Мои слуги получены путем сложнейшего естественного отбора. Они не болтливы, заботливы и многофункциональны. Их двое: садовник Ромео и кухарка Вера, по совместительству - горничная. Это семейная пара, и вполне бездетная. Как и я, не любят детей. Да и вместе-то они проводят немного времени.

Я автоматически иду к калитке, которая закрывается за Верой. Босые ноги покалывает трава, растущая меж плоских камней персикового и голубоватого цвета. Проем калитки светлым сводом венчается в темной стене, с которой свисают заросли плюща. Мои ступни с ярким лаком на ногтях в тени выглядят синими, словно я в воде.

Калитка голубого цвета. Я нажимаю пальцами на медный кружок окошка, поворачиваю его и выглядываю наружу. Вижу, как по улице удаляется толстая Вера с корзиной на локте. Зад ее под светлым платьем работает, словно пароходные поршни. Дорога белая, слепит глаза.

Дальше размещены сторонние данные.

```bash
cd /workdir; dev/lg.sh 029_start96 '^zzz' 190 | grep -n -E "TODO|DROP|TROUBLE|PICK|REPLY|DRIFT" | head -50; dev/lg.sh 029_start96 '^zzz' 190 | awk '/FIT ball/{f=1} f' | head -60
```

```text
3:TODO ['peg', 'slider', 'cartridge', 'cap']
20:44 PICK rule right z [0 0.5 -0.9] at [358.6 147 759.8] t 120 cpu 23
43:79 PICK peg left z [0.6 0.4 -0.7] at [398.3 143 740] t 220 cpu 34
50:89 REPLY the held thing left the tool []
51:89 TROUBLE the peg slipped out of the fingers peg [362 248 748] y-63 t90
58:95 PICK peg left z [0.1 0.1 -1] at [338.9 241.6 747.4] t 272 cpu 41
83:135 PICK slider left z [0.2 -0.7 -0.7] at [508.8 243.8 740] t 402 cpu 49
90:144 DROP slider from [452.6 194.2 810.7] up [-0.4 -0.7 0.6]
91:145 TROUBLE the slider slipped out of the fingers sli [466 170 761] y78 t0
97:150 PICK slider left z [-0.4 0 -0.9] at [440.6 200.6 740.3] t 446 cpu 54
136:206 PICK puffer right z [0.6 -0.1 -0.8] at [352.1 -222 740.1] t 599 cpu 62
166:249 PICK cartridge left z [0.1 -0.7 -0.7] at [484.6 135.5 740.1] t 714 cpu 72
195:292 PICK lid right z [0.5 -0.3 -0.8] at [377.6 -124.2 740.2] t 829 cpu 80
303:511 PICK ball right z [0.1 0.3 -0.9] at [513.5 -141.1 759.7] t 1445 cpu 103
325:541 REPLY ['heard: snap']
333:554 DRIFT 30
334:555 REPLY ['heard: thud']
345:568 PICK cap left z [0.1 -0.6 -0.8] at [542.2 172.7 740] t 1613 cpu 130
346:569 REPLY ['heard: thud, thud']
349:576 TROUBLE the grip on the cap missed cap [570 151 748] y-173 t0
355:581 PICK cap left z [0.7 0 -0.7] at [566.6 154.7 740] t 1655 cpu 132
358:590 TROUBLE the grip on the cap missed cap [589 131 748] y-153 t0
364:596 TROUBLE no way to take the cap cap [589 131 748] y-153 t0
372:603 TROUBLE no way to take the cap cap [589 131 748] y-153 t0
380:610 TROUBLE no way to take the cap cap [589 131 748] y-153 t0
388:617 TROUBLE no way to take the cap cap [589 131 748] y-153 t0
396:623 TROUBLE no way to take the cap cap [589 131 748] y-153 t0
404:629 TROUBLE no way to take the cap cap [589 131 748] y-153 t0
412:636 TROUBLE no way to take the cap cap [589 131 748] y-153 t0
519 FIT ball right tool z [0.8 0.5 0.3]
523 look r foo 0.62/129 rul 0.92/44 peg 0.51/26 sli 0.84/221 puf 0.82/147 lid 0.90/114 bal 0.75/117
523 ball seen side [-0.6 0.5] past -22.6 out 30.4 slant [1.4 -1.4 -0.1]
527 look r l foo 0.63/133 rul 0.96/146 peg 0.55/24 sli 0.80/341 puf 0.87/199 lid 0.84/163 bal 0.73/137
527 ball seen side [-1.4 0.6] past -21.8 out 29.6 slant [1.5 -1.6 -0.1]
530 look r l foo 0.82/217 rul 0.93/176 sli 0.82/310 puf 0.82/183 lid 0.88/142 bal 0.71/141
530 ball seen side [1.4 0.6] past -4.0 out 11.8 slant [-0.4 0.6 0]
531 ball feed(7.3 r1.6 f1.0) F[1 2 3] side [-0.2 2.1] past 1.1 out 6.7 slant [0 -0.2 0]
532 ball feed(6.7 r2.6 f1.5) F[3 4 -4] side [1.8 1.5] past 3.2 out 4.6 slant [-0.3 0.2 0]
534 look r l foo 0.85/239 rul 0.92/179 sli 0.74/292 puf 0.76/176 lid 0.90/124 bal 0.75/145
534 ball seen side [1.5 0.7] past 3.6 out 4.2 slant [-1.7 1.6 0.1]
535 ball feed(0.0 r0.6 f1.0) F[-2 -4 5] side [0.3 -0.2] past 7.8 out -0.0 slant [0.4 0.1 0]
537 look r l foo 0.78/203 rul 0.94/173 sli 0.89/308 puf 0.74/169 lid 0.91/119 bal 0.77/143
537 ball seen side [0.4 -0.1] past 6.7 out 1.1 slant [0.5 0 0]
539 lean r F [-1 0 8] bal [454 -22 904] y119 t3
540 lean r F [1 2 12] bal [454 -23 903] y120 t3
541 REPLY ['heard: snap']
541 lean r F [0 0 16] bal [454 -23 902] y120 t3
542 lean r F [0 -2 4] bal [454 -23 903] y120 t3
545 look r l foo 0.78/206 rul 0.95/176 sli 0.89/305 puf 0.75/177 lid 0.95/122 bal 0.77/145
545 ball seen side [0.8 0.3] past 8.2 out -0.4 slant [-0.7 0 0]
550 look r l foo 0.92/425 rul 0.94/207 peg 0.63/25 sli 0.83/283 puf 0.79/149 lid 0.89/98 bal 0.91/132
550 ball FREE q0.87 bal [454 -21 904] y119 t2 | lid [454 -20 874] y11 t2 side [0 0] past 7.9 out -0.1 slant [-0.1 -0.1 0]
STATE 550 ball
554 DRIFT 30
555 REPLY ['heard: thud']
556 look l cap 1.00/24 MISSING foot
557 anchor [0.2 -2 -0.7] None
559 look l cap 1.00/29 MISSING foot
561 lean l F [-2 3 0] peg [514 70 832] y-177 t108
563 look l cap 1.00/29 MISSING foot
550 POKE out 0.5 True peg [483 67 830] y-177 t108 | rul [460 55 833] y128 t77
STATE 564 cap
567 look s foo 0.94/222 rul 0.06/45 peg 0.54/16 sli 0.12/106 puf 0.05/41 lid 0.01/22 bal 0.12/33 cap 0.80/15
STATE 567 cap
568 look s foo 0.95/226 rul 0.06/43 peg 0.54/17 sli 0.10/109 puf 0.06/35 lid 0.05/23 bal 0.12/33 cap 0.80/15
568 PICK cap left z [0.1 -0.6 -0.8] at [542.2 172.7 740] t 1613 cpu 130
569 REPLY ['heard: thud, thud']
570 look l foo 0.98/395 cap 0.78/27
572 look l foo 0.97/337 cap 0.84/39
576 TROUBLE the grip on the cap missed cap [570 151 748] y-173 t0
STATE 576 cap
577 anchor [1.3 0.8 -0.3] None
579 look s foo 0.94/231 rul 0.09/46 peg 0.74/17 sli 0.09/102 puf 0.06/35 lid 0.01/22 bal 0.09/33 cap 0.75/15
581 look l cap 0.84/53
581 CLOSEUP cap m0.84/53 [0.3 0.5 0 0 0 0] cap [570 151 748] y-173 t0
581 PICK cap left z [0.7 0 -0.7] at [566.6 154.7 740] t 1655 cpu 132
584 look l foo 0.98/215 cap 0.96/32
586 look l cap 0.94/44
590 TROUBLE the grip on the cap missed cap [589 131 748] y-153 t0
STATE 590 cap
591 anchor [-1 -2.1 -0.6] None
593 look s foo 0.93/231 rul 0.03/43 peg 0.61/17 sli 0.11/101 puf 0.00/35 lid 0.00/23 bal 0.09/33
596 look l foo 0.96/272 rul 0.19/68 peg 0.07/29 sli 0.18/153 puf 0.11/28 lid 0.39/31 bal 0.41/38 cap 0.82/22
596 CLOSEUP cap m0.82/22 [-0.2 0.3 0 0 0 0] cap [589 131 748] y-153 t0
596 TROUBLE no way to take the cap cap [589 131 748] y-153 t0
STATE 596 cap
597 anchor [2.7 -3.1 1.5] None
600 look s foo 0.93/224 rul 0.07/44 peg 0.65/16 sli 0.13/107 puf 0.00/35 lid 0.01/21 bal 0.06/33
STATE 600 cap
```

Ромео недалеко от входа мастерит подпорку для садовой арки. С пауками он уже разобрался. Туннель из глициний сменяется виноградными шпалерами. Иду через сад к морю, спускаюсь на лифтовой корзине к воде. Воздух здесь значительно прохладнее, ветерок. Море темно-бирюзовое - к грозе. Иду по теплым мосткам с шершавой занозчатой поверхностью, проверяю, как пришвартована яхта. Перевязываю ее плотнее. В это время года много медуз, но сейчас они попрятались. Значит, будет шторм. На горизонте начинается скопление синих облаков.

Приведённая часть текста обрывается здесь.